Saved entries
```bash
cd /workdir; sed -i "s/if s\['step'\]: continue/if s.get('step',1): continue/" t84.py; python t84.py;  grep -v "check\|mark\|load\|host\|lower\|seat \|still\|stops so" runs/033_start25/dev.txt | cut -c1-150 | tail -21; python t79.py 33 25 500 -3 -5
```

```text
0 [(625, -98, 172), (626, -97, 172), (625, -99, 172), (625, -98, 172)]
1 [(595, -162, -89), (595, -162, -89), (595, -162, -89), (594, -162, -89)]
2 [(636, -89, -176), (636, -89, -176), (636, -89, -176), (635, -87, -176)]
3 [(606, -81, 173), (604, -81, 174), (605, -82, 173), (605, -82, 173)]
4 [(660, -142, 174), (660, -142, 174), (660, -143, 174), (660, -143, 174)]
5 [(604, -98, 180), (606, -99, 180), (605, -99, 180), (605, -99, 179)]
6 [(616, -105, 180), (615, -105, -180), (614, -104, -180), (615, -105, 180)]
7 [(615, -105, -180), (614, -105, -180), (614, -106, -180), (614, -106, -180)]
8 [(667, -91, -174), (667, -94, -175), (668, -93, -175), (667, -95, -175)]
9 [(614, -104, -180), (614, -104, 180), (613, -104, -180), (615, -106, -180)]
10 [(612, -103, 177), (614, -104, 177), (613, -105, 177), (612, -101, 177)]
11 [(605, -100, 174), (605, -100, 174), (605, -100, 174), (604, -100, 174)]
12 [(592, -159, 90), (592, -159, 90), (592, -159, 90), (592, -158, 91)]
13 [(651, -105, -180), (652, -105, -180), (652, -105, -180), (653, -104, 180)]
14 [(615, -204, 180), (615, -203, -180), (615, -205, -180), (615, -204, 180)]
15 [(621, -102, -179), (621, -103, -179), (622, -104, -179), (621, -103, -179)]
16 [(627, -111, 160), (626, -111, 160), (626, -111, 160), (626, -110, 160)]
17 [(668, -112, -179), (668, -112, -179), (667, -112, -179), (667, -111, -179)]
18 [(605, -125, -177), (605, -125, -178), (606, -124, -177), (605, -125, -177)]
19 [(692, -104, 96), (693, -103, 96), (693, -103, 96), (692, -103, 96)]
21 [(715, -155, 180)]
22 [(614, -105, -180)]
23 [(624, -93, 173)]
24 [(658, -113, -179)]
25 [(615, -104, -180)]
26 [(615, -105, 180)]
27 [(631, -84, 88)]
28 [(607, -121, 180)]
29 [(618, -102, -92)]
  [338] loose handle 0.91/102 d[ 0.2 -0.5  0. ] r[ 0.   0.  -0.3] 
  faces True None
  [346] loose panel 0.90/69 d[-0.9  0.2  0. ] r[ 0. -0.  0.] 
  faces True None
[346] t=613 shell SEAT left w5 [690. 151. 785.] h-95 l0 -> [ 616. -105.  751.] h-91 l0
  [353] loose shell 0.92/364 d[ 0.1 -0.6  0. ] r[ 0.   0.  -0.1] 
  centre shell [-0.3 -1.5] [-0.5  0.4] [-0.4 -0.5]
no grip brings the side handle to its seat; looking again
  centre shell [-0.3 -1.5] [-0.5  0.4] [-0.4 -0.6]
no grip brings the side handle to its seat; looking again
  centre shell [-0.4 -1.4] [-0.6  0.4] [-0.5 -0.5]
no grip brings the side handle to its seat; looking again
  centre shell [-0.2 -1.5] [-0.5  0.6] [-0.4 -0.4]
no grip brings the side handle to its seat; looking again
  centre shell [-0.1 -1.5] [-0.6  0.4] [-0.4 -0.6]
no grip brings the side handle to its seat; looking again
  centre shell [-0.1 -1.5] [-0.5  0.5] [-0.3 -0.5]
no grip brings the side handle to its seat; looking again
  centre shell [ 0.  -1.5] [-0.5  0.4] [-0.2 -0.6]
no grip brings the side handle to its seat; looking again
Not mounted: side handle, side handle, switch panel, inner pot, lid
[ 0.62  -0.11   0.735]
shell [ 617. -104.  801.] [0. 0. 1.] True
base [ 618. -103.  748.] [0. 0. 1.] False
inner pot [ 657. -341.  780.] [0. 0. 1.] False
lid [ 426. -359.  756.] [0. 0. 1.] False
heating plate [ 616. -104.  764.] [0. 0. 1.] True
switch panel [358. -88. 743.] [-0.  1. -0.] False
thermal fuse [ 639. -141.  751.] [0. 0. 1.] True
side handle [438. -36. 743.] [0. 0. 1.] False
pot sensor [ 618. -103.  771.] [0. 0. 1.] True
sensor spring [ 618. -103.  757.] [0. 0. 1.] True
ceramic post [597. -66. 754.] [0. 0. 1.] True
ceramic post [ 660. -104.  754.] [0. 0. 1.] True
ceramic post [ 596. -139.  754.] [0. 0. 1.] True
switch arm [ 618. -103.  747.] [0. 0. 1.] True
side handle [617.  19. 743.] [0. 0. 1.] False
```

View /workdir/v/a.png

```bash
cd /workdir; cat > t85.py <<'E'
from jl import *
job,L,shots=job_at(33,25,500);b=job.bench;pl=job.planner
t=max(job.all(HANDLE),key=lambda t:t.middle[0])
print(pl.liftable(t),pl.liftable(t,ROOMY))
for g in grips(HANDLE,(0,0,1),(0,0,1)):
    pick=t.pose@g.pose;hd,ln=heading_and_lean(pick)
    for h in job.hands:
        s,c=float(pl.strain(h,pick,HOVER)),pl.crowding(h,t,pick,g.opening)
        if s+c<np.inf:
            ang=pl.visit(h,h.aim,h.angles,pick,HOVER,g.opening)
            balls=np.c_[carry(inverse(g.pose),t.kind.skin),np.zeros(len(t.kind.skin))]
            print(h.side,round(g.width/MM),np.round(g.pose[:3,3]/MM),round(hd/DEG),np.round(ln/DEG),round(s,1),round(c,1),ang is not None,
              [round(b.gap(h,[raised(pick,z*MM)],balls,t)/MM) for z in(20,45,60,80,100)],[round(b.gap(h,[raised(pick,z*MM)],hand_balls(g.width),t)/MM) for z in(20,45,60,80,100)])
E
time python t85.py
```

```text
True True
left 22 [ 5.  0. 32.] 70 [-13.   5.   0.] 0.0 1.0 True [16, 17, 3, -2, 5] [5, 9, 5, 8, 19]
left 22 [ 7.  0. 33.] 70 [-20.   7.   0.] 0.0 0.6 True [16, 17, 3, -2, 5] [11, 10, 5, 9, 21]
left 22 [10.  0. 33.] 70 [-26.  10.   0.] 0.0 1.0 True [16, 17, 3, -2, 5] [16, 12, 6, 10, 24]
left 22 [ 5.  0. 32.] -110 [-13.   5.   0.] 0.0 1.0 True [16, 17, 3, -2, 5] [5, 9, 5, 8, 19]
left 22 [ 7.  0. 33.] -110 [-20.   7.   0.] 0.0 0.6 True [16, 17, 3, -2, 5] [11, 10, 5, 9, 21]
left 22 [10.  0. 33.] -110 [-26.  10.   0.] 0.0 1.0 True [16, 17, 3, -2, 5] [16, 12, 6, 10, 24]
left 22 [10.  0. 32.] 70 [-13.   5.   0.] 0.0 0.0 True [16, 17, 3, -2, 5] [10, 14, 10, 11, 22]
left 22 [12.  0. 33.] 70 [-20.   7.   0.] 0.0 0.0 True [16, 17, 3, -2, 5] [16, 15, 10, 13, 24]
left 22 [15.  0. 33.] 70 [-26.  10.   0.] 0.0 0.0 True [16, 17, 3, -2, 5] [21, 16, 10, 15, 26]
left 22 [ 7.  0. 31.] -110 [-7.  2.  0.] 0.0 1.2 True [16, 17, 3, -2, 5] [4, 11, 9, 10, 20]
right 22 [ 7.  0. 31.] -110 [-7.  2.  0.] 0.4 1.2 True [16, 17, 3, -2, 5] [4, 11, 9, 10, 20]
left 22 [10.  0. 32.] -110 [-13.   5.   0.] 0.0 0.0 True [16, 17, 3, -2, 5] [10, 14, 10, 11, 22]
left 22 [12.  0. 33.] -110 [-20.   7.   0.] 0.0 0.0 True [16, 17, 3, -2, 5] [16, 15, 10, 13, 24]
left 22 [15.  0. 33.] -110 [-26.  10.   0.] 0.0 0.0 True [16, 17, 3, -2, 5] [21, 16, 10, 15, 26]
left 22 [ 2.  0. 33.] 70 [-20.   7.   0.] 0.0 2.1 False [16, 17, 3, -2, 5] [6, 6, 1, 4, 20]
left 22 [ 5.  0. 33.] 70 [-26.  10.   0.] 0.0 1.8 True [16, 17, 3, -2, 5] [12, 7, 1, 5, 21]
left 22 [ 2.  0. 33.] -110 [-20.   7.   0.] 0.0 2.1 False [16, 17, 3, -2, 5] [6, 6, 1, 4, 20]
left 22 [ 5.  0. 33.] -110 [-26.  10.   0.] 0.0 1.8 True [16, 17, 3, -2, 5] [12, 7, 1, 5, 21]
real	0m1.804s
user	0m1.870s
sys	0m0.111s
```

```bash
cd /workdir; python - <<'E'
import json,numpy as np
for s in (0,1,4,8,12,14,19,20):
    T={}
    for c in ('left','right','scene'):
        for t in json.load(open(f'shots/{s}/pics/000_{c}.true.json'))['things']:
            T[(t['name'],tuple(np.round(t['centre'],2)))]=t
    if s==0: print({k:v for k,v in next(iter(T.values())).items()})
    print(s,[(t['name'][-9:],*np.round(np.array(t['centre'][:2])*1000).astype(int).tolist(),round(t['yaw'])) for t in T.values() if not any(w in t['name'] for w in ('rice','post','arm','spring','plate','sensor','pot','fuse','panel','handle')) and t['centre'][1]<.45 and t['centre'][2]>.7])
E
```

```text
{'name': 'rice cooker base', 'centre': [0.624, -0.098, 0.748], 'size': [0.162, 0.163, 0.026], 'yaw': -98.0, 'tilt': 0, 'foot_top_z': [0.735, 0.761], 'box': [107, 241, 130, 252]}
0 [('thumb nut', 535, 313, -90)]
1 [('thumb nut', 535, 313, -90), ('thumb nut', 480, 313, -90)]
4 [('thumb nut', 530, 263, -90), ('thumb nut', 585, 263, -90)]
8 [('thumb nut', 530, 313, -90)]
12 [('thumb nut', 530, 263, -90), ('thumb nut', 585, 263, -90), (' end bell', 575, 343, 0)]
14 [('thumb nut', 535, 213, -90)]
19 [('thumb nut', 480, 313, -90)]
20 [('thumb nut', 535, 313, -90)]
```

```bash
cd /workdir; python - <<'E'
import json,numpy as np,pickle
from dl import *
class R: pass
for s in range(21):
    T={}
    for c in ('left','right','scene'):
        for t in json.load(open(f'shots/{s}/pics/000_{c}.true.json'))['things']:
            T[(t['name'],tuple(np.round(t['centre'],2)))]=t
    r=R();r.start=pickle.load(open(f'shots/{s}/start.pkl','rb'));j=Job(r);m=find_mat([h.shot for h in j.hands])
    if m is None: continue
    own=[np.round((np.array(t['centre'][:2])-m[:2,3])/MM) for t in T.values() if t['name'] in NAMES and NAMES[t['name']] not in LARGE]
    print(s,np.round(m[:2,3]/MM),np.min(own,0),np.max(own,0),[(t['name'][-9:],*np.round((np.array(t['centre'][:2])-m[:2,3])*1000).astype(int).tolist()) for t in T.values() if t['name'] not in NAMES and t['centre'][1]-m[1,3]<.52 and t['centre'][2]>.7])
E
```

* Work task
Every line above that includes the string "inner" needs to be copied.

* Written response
Not mounted: side handle, side handle, switch panel, inner pot, lid
inner pot [ 657. -341.  780.] [0. 0. 1.] False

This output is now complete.